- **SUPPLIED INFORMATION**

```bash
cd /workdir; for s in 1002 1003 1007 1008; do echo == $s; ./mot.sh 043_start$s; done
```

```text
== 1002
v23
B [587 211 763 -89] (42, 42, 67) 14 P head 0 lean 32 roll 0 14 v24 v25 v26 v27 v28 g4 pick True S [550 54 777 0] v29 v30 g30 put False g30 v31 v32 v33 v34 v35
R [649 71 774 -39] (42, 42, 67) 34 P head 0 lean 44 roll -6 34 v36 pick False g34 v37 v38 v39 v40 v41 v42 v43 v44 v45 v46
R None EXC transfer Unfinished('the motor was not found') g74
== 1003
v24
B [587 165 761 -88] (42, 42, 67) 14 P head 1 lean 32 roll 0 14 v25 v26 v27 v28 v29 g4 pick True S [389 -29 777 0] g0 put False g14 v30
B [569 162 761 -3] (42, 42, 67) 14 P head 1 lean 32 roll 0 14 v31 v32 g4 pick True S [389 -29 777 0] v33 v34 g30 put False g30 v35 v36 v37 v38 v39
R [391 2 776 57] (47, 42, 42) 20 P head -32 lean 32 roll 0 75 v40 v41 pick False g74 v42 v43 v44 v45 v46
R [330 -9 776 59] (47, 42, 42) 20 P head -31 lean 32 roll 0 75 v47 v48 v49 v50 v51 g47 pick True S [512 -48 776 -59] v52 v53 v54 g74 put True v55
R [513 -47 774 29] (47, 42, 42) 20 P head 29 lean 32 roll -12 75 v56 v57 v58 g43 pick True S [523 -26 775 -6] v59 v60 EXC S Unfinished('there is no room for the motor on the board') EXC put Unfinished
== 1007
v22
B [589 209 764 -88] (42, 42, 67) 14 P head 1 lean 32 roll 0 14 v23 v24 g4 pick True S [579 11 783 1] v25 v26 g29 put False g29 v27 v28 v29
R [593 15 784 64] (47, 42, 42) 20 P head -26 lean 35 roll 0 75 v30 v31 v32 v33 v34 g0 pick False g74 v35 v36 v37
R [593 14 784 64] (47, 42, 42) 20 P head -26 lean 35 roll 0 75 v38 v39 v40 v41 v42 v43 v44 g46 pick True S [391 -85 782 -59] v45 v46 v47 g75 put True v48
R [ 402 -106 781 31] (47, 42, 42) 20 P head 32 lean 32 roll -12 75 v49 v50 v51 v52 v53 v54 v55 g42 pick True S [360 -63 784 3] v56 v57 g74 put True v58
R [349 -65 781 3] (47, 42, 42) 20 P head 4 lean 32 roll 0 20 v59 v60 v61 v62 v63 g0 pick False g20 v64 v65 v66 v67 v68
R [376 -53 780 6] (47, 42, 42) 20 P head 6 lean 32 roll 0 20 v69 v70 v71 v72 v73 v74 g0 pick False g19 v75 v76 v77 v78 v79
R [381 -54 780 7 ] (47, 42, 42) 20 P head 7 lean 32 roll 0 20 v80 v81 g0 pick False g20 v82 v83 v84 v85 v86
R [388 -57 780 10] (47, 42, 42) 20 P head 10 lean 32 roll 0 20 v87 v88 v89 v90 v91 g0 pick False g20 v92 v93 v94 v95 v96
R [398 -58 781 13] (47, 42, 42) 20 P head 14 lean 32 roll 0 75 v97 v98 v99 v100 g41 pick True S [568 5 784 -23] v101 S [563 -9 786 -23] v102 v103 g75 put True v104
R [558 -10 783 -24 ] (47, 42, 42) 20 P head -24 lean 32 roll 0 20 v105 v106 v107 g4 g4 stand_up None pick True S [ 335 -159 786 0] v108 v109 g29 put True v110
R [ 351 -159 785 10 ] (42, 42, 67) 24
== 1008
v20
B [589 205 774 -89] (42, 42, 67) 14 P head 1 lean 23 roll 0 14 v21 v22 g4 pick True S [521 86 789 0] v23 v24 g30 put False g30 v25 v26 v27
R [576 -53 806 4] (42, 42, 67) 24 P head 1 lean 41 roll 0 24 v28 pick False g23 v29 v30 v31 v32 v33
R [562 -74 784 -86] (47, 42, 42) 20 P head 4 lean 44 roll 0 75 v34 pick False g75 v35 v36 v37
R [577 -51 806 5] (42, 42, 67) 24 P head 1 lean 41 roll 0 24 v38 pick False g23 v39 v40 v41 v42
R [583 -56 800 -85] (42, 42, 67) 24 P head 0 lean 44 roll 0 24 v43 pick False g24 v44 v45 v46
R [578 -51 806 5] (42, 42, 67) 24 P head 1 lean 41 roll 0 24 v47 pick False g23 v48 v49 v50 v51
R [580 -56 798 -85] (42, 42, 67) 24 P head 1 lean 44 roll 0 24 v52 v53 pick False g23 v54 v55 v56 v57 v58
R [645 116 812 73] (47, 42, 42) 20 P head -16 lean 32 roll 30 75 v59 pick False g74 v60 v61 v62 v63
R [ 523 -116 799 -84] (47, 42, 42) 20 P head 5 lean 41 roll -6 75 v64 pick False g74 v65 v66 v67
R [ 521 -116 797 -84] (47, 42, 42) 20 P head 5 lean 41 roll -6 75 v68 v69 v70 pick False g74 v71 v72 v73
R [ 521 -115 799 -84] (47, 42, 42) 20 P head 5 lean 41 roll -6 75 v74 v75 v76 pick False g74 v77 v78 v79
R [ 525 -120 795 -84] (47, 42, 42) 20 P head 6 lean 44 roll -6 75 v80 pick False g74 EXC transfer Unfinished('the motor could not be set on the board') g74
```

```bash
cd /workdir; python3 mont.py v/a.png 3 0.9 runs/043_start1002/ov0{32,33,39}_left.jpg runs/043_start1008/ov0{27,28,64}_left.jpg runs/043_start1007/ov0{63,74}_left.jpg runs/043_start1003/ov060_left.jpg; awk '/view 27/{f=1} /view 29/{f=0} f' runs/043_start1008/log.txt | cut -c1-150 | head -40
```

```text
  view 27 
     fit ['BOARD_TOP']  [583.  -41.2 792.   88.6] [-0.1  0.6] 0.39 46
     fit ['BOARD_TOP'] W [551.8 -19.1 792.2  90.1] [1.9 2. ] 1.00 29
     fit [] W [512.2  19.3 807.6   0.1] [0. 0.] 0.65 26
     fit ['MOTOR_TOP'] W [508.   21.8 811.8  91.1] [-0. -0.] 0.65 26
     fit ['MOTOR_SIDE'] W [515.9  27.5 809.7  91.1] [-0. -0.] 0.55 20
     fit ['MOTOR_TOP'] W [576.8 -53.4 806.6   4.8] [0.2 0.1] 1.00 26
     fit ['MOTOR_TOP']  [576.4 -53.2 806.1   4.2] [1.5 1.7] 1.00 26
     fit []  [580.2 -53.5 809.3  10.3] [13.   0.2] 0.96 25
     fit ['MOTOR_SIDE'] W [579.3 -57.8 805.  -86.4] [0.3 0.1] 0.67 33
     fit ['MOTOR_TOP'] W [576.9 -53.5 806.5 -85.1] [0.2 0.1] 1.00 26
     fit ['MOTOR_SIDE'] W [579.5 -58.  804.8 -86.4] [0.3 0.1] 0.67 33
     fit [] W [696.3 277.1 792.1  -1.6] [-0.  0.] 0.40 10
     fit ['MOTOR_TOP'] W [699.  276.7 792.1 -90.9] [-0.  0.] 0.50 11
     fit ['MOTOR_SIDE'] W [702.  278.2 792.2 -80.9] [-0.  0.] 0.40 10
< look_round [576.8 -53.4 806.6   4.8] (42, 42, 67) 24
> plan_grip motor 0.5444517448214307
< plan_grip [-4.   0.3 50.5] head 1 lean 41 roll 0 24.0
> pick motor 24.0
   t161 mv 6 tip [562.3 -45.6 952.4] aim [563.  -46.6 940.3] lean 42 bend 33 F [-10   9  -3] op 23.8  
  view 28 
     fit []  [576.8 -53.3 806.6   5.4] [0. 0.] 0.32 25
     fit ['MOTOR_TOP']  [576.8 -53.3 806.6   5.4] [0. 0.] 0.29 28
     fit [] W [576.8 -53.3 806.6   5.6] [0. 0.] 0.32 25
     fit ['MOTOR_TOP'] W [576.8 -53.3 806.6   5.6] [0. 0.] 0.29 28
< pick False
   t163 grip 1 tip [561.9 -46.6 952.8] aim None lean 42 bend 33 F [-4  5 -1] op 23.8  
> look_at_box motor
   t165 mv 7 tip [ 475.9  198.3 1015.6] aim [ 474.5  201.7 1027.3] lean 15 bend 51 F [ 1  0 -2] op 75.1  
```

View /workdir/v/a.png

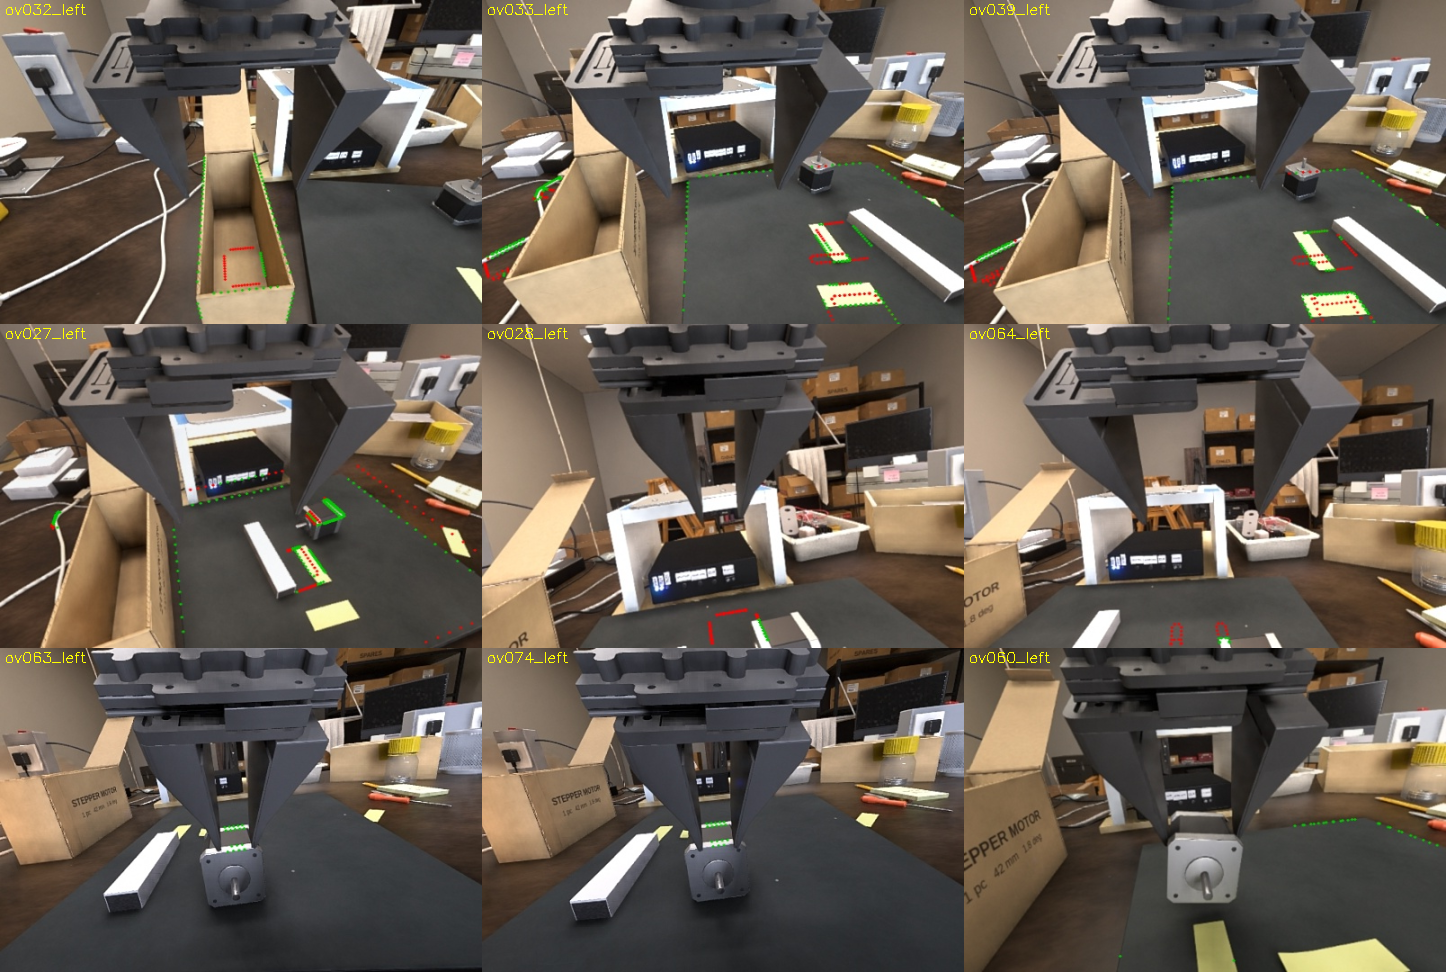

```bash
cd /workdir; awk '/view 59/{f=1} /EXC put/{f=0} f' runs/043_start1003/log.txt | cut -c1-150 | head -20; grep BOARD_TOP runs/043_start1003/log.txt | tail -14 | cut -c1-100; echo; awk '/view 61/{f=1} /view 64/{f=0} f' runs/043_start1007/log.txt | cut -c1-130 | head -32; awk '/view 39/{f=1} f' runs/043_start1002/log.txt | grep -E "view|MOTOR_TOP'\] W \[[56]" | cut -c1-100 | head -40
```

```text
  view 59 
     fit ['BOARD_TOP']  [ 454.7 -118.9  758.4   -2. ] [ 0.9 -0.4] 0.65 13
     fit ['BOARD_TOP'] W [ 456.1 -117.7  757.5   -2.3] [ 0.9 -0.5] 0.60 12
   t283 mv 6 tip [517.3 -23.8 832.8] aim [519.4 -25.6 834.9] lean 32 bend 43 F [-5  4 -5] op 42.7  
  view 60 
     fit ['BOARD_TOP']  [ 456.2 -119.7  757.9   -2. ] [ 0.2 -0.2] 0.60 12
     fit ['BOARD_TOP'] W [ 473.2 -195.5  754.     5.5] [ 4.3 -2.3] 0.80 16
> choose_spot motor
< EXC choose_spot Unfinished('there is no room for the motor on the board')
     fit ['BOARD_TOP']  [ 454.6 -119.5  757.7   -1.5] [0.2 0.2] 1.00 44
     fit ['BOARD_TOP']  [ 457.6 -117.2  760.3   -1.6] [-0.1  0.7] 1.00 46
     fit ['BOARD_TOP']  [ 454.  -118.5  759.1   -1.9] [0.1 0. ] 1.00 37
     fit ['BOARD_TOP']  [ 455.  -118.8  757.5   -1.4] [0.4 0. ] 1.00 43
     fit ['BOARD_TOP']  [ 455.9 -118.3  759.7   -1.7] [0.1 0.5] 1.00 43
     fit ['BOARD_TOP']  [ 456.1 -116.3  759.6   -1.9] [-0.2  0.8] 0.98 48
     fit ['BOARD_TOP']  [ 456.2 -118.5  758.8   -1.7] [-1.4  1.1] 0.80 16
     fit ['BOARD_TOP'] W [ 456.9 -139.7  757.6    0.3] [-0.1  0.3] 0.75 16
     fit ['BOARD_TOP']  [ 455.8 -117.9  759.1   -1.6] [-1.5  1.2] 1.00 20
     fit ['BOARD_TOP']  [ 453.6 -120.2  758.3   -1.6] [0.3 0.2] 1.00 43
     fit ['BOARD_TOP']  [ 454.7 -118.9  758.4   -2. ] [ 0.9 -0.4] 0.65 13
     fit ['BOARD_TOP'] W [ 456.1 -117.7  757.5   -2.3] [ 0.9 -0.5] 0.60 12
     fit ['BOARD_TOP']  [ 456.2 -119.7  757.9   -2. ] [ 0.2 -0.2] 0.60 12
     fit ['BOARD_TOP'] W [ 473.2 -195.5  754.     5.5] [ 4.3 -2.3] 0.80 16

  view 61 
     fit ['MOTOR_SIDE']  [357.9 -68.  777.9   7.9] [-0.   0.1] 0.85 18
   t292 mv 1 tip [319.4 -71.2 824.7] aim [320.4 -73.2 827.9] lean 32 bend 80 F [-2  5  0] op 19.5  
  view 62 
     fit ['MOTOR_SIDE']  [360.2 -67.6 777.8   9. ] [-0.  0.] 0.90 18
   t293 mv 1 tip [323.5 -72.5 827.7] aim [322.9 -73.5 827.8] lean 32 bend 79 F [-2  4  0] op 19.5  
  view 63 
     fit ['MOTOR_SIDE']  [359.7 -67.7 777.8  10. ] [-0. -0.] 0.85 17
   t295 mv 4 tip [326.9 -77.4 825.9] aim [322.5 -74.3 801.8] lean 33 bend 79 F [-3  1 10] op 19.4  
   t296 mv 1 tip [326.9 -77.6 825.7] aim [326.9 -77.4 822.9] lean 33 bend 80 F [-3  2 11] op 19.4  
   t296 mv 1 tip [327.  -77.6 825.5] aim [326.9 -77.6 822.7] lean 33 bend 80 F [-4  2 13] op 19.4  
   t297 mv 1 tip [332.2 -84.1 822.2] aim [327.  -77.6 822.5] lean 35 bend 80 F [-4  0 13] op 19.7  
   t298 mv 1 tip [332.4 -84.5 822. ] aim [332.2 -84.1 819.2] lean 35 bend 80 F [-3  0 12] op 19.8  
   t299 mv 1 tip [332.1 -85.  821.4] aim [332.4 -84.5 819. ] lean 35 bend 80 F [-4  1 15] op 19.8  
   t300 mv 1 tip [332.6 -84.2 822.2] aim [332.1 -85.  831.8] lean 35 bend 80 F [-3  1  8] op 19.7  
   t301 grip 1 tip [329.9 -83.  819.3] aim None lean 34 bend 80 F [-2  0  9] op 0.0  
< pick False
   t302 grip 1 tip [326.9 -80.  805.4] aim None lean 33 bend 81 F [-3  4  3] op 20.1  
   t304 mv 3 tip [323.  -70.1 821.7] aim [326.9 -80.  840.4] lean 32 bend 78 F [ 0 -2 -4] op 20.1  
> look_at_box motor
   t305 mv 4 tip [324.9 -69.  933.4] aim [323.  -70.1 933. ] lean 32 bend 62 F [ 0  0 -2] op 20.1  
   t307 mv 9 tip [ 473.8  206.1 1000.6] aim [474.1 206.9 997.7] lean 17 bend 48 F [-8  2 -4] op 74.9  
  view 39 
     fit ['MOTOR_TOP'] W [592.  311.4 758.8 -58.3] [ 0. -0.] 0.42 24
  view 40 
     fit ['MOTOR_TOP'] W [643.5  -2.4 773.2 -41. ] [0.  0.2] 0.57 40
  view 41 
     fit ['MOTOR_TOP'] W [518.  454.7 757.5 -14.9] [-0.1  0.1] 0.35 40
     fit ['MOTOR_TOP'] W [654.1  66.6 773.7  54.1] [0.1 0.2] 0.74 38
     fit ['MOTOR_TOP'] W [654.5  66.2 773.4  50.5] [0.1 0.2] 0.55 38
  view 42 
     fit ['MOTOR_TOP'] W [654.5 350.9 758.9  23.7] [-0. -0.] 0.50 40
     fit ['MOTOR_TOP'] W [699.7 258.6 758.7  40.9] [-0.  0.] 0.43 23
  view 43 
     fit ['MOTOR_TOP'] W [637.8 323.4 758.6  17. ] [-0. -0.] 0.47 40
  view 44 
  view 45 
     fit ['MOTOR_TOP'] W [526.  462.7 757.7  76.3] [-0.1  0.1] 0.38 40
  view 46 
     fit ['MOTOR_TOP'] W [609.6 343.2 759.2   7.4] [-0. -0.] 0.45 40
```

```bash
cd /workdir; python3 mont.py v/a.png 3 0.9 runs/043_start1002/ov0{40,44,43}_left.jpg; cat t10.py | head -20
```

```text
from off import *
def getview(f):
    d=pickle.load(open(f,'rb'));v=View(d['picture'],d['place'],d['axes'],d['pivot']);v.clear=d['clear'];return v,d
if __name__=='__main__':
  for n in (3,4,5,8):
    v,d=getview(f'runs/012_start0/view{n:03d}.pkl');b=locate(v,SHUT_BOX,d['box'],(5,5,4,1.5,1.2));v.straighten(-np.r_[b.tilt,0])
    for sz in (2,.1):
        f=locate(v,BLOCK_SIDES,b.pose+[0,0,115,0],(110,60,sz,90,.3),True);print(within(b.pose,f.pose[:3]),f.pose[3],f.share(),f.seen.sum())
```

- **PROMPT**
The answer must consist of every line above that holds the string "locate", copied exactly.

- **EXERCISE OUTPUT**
    v,d=getview(f'runs/012_start0/view{n:03d}.pkl');b=locate(v,SHUT_BOX,d['box'],(5,5,4,1.5,1.2));v.straighten(-np.r_[b.tilt,0])
        f=locate(v,BLOCK_SIDES,b.pose+[0,0,115,0],(110,60,sz,90,.3),True);print(within(b.pose,f.pose[:3]),f.pose[3],f.share(),f.seen.sum())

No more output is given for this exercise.